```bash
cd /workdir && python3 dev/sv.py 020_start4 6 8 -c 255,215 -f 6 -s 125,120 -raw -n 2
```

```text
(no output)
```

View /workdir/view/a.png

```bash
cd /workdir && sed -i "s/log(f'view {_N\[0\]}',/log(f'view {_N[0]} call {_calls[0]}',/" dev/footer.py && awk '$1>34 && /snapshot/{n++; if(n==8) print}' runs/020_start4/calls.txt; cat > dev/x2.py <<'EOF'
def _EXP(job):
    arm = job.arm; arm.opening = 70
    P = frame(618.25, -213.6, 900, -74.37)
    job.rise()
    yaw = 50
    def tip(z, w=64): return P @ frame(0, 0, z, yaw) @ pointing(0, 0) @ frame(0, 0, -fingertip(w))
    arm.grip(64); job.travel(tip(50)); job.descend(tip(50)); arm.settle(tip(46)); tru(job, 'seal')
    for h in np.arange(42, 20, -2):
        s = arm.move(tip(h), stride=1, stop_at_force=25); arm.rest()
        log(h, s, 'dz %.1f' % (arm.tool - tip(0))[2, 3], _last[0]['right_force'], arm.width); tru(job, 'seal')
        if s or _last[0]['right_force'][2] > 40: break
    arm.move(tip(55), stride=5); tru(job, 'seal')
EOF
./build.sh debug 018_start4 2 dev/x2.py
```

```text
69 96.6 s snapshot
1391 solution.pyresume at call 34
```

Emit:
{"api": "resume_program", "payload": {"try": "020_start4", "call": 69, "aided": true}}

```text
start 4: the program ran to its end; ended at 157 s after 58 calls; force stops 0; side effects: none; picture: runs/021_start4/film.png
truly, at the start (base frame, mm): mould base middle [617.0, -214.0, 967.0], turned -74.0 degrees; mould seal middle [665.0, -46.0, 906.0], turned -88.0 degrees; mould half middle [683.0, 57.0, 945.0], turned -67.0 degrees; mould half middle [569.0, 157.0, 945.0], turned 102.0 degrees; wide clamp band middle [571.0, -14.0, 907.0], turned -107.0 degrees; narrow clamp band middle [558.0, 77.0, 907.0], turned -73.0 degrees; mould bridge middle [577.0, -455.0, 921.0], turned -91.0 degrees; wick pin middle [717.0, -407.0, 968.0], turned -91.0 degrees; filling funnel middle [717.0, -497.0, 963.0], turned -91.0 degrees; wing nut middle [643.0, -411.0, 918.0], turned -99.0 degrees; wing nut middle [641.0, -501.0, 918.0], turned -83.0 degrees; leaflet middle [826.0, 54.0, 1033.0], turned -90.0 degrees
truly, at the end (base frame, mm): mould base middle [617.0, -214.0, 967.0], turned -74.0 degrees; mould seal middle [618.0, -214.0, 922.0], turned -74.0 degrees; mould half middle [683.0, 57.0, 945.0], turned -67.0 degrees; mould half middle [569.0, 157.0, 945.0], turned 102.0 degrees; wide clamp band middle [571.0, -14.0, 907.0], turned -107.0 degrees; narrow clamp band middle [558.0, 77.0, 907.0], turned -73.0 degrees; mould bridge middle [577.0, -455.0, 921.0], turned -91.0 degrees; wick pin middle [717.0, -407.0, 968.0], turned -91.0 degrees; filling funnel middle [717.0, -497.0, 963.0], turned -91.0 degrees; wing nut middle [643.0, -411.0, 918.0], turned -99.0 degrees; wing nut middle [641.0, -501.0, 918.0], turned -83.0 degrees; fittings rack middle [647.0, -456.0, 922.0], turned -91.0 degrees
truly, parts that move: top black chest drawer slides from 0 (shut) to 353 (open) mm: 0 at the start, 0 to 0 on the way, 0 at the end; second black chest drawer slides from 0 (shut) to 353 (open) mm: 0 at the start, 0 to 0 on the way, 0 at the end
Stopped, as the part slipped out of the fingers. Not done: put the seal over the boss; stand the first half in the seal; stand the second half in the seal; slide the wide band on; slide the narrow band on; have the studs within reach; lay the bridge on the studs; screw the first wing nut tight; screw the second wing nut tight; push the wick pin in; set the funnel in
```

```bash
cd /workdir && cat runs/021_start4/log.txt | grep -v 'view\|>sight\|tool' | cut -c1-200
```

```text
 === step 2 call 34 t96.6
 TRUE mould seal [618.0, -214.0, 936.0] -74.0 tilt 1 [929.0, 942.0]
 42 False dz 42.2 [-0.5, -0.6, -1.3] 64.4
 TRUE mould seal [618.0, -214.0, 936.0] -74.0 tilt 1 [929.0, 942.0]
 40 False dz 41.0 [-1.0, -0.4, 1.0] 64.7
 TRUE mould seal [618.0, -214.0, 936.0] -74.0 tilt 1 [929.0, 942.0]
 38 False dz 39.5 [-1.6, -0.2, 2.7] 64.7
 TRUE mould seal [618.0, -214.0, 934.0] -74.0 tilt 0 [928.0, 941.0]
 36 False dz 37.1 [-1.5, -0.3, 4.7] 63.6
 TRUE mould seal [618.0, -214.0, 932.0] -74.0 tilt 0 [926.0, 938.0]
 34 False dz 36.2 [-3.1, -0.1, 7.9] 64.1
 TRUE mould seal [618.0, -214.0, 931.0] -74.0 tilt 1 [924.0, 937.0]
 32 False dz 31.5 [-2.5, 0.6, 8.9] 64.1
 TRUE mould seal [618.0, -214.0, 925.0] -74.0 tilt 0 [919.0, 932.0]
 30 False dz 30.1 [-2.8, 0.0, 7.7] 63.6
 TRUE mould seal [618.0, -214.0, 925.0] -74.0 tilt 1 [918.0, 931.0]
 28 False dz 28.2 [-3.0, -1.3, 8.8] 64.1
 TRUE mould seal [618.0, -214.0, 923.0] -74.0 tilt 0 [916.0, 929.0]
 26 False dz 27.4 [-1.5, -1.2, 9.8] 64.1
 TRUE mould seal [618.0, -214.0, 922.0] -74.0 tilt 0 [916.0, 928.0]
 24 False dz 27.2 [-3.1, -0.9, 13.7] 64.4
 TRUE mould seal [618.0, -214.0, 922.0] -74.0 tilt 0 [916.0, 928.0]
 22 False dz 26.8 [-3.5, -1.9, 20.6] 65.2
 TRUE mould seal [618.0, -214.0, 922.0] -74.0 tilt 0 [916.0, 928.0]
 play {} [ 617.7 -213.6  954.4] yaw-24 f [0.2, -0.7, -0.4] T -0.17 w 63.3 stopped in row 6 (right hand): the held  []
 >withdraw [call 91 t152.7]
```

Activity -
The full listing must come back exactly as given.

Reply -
```bash
cd /workdir && python3 dev/sv.py 020_start4 6 8 -c 255,215 -f 6 -s 125,120 -raw -n 2
```

```text
(no output)
```

View /workdir/view/a.png

```bash
cd /workdir && sed -i "s/log(f'view {_N\[0\]}',/log(f'view {_N[0]} call {_calls[0]}',/" dev/footer.py && awk '$1>34 && /snapshot/{n++; if(n==8) print}' runs/020_start4/calls.txt; cat > dev/x2.py <<'EOF'
def _EXP(job):
    arm = job.arm; arm.opening = 70
    P = frame(618.25, -213.6, 900, -74.37)
    job.rise()
    yaw = 50
    def tip(z, w=64): return P @ frame(0, 0, z, yaw) @ pointing(0, 0) @ frame(0, 0, -fingertip(w))
    arm.grip(64); job.travel(tip(50)); job.descend(tip(50)); arm.settle(tip(46)); tru(job, 'seal')
    for h in np.arange(42, 20, -2):
        s = arm.move(tip(h), stride=1, stop_at_force=25); arm.rest()
        log(h, s, 'dz %.1f' % (arm.tool - tip(0))[2, 3], _last[0]['right_force'], arm.width); tru(job, 'seal')
        if s or _last[0]['right_force'][2] > 40: break
    arm.move(tip(55), stride=5); tru(job, 'seal')
EOF
./build.sh debug 018_start4 2 dev/x2.py
```

```text
69 96.6 s snapshot
1391 solution.pyresume at call 34
```

Emit:
{"api": "resume_program", "payload": {"try": "020_start4", "call": 69, "aided": true}}

```text
start 4: the program ran to its end; ended at 157 s after 58 calls; force stops 0; side effects: none; picture: runs/021_start4/film.png
truly, at the start (base frame, mm): mould base middle [617.0, -214.0, 967.0], turned -74.0 degrees; mould seal middle [665.0, -46.0, 906.0], turned -88.0 degrees; mould half middle [683.0, 57.0, 945.0], turned -67.0 degrees; mould half middle [569.0, 157.0, 945.0], turned 102.0 degrees; wide clamp band middle [571.0, -14.0, 907.0], turned -107.0 degrees; narrow clamp band middle [558.0, 77.0, 907.0], turned -73.0 degrees; mould bridge middle [577.0, -455.0, 921.0], turned -91.0 degrees; wick pin middle [717.0, -407.0, 968.0], turned -91.0 degrees; filling funnel middle [717.0, -497.0, 963.0], turned -91.0 degrees; wing nut middle [643.0, -411.0, 918.0], turned -99.0 degrees; wing nut middle [641.0, -501.0, 918.0], turned -83.0 degrees; leaflet middle [826.0, 54.0, 1033.0], turned -90.0 degrees
truly, at the end (base frame, mm): mould base middle [617.0, -214.0, 967.0], turned -74.0 degrees; mould seal middle [618.0, -214.0, 922.0], turned -74.0 degrees; mould half middle [683.0, 57.0, 945.0], turned -67.0 degrees; mould half middle [569.0, 157.0, 945.0], turned 102.0 degrees; wide clamp band middle [571.0, -14.0, 907.0], turned -107.0 degrees; narrow clamp band middle [558.0, 77.0, 907.0], turned -73.0 degrees; mould bridge middle [577.0, -455.0, 921.0], turned -91.0 degrees; wick pin middle [717.0, -407.0, 968.0], turned -91.0 degrees; filling funnel middle [717.0, -497.0, 963.0], turned -91.0 degrees; wing nut middle [643.0, -411.0, 918.0], turned -99.0 degrees; wing nut middle [641.0, -501.0, 918.0], turned -83.0 degrees; fittings rack middle [647.0, -456.0, 922.0], turned -91.0 degrees
truly, parts that move: top black chest drawer slides from 0 (shut) to 353 (open) mm: 0 at the start, 0 to 0 on the way, 0 at the end; second black chest drawer slides from 0 (shut) to 353 (open) mm: 0 at the start, 0 to 0 on the way, 0 at the end
Stopped, as the part slipped out of the fingers. Not done: put the seal over the boss; stand the first half in the seal; stand the second half in the seal; slide the wide band on; slide the narrow band on; have the studs within reach; lay the bridge on the studs; screw the first wing nut tight; screw the second wing nut tight; push the wick pin in; set the funnel in
```

```bash
cd /workdir && cat runs/021_start4/log.txt | grep -v 'view\|>sight\|tool' | cut -c1-200
```

```text
 === step 2 call 34 t96.6
 TRUE mould seal [618.0, -214.0, 936.0] -74.0 tilt 1 [929.0, 942.0]
 42 False dz 42.2 [-0.5, -0.6, -1.3] 64.4
 TRUE mould seal [618.0, -214.0, 936.0] -74.0 tilt 1 [929.0, 942.0]
 40 False dz 41.0 [-1.0, -0.4, 1.0] 64.7
 TRUE mould seal [618.0, -214.0, 936.0] -74.0 tilt 1 [929.0, 942.0]
 38 False dz 39.5 [-1.6, -0.2, 2.7] 64.7
 TRUE mould seal [618.0, -214.0, 934.0] -74.0 tilt 0 [928.0, 941.0]
 36 False dz 37.1 [-1.5, -0.3, 4.7] 63.6
 TRUE mould seal [618.0, -214.0, 932.0] -74.0 tilt 0 [926.0, 938.0]
 34 False dz 36.2 [-3.1, -0.1, 7.9] 64.1
 TRUE mould seal [618.0, -214.0, 931.0] -74.0 tilt 1 [924.0, 937.0]
 32 False dz 31.5 [-2.5, 0.6, 8.9] 64.1
 TRUE mould seal [618.0, -214.0, 925.0] -74.0 tilt 0 [919.0, 932.0]
 30 False dz 30.1 [-2.8, 0.0, 7.7] 63.6
 TRUE mould seal [618.0, -214.0, 925.0] -74.0 tilt 1 [918.0, 931.0]
 28 False dz 28.2 [-3.0, -1.3, 8.8] 64.1
 TRUE mould seal [618.0, -214.0, 923.0] -74.0 tilt 0 [916.0, 929.0]
 26 False dz 27.4 [-1.5, -1.2, 9.8] 64.1
 TRUE mould seal [618.0, -214.0, 922.0] -74.0 tilt 0 [916.0, 928.0]
 24 False dz 27.2 [-3.1, -0.9, 13.7] 64.4
 TRUE mould seal [618.0, -214.0, 922.0] -74.0 tilt 0 [916.0, 928.0]
 22 False dz 26.8 [-3.5, -1.9, 20.6] 65.2
 TRUE mould seal [618.0, -214.0, 922.0] -74.0 tilt 0 [916.0, 928.0]
 play {} [ 617.7 -213.6  954.4] yaw-24 f [0.2, -0.7, -0.4] T -0.17 w 63.3 stopped in row 6 (right hand): the held  []
 >withdraw [call 91 t152.7]
```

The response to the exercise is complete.